Gato Barbieri began his professional music life playing the alto saxophone with pianist Lalo Schifrin in Argentina during the 1950s. While in Lalo's band, Gato would get the chance to play shows with some of jazz's greats, like Coleman Hawkins and Dizzie Gillespie. In 1962, Gato moved to Italy, the homeland of his first wife, and took up the tenor saxophone.
In Italy, drawing influence from John Coltrane, Albert Ayler, and Pharoah Sanders, Barbieri began collaborating with trumpeter Don Cherry. As a sideman for Don Cherry, Gato Barbieri played on two free jazz albums, Complete Communion and Symphony for Improvisors.
In 1969, with the release of The Third World, Barbieri began his career as a band leader. His music began to show a South American influence and garnered him enough recognition that he landed the job of composing the film score to Bernardo Bertolucci's Last Tango in Paris. His success on that film score landed him a Grammy award and a recording contract with Impulse Records. It also launched a profitable side-career for Barbieri; he scored over a dozen films in three different continents.

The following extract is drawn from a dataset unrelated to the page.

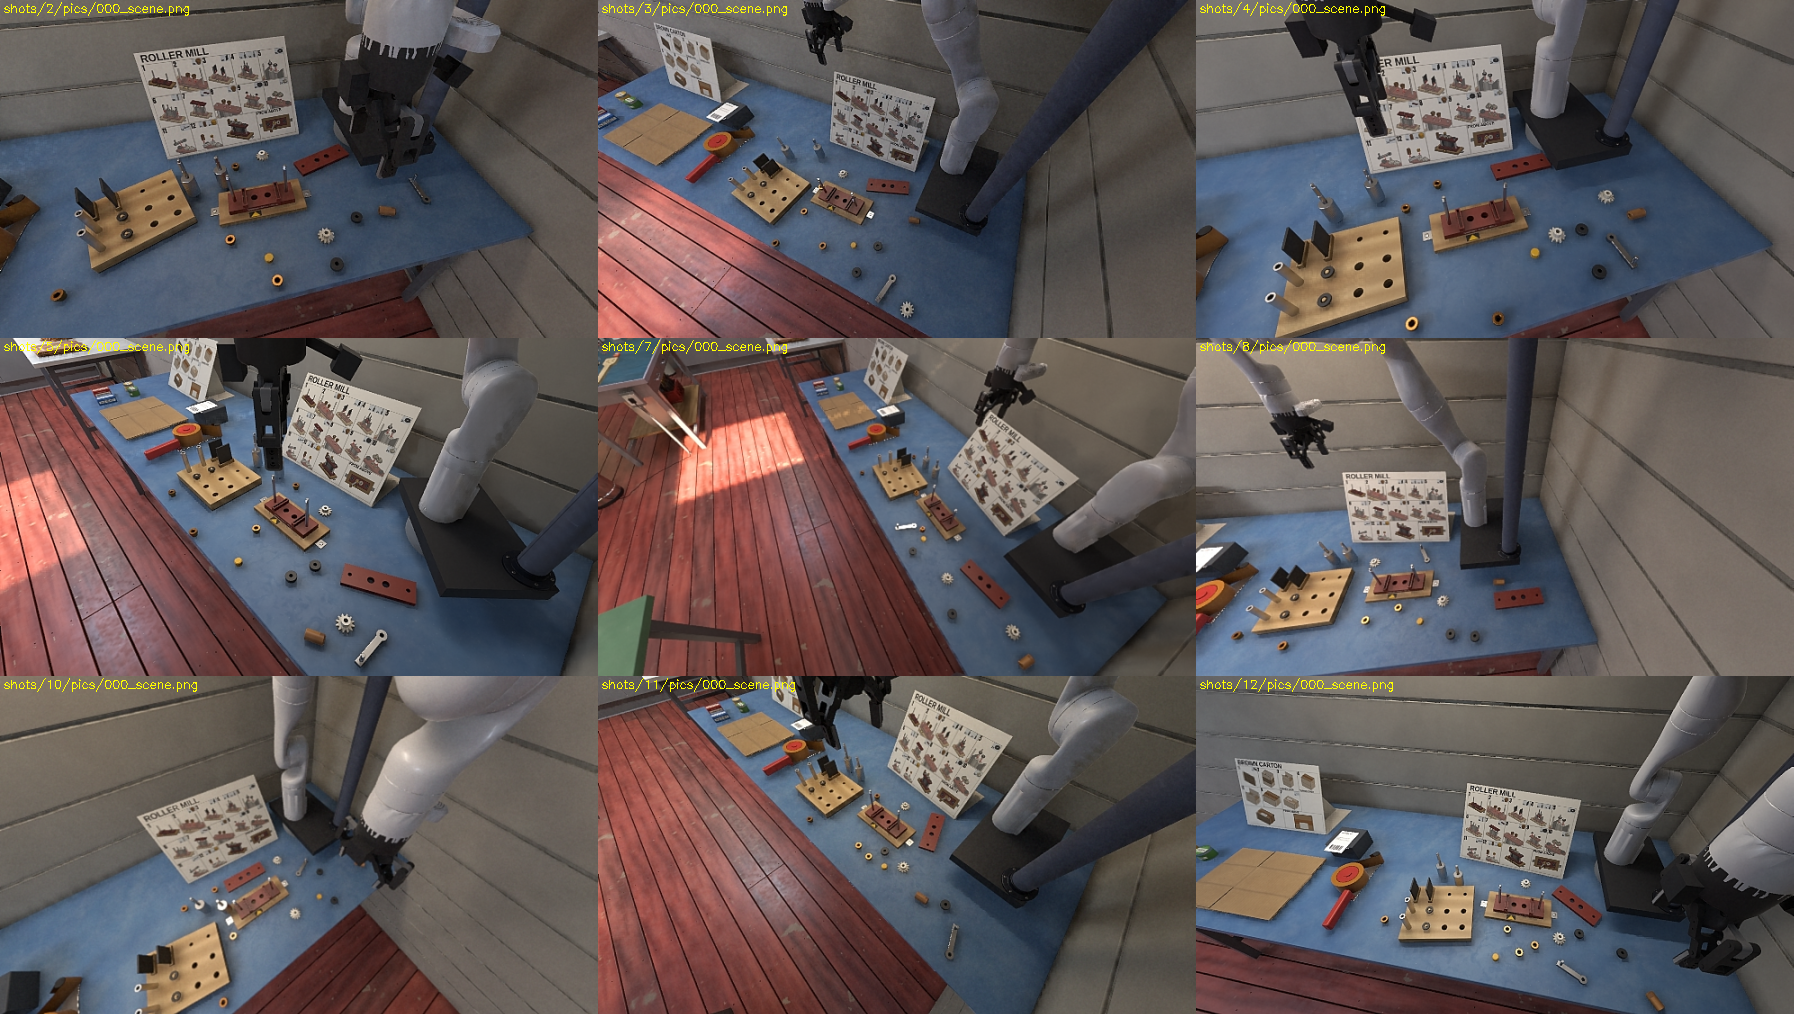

By the late 1970s, Barbieri had shifted his focus again, this time to the pop jazz that was becoming prevalent at the time. During this phase of his career was recording for A&M Records. One of the most successful albums of that time, and one of the most successful of his career, was Caliente. The album featured a Barbieri's cover version of Carlos Santana's Europa. Another big album during his years with A&M Records was Shadow of the Cat. A&M label owner, and jazz trumpet great, Herb Alpert played the trumpet for three songs on that album.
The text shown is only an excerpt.